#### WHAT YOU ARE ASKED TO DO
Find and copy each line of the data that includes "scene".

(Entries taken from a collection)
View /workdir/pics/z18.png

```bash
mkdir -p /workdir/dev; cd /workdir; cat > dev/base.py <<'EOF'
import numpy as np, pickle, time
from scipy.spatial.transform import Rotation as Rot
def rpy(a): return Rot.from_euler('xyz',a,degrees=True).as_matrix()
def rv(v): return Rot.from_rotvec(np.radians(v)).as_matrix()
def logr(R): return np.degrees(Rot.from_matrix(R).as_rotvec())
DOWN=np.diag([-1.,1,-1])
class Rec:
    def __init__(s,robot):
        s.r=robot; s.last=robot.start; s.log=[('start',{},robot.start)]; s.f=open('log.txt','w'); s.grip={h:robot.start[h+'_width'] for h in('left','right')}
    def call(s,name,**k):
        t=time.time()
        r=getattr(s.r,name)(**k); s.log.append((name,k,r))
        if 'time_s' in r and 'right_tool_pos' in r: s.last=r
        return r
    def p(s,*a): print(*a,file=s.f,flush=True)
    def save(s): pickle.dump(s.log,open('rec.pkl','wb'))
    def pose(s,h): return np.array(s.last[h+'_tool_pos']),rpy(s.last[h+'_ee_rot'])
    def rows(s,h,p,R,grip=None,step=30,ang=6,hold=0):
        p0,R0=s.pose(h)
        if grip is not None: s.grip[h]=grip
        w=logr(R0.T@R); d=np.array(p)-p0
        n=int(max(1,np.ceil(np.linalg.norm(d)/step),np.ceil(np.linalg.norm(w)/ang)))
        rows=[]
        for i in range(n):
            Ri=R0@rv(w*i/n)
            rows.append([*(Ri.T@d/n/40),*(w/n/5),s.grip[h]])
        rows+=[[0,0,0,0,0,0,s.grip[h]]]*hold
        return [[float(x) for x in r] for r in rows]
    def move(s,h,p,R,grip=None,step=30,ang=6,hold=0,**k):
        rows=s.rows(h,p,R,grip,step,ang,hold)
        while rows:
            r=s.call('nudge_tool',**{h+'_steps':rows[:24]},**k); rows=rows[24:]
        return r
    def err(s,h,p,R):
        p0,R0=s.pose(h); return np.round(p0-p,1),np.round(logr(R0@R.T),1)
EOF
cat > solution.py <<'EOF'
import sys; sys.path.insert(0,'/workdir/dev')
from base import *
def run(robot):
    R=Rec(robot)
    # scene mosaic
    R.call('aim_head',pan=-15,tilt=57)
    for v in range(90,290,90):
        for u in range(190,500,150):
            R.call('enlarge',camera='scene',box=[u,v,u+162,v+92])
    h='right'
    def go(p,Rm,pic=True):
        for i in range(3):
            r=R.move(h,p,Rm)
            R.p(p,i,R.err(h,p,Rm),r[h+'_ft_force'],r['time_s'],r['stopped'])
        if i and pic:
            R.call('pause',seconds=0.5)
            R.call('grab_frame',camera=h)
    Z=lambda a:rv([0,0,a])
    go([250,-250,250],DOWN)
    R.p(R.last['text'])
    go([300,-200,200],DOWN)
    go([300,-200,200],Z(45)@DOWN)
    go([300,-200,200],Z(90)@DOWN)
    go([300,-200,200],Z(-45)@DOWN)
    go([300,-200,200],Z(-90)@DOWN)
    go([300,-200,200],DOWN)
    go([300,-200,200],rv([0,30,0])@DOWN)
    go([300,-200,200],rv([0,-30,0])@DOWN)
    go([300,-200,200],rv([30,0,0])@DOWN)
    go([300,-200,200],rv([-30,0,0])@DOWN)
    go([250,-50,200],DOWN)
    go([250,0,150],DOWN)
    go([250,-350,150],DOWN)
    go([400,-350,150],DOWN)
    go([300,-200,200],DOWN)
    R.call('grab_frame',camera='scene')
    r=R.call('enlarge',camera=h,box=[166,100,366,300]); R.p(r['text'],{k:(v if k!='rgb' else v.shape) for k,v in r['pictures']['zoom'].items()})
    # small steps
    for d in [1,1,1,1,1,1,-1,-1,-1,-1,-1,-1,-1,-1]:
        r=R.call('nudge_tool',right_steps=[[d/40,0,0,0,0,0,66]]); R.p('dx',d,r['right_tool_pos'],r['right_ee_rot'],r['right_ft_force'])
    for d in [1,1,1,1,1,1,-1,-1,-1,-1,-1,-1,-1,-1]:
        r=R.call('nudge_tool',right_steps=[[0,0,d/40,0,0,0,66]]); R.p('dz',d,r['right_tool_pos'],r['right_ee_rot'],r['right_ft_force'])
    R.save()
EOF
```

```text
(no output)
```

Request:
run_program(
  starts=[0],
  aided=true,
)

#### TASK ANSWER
    # scene mosaic
            R.call('enlarge',camera='scene',box=[u,v,u+162,v+92])
    R.call('grab_frame',camera='scene')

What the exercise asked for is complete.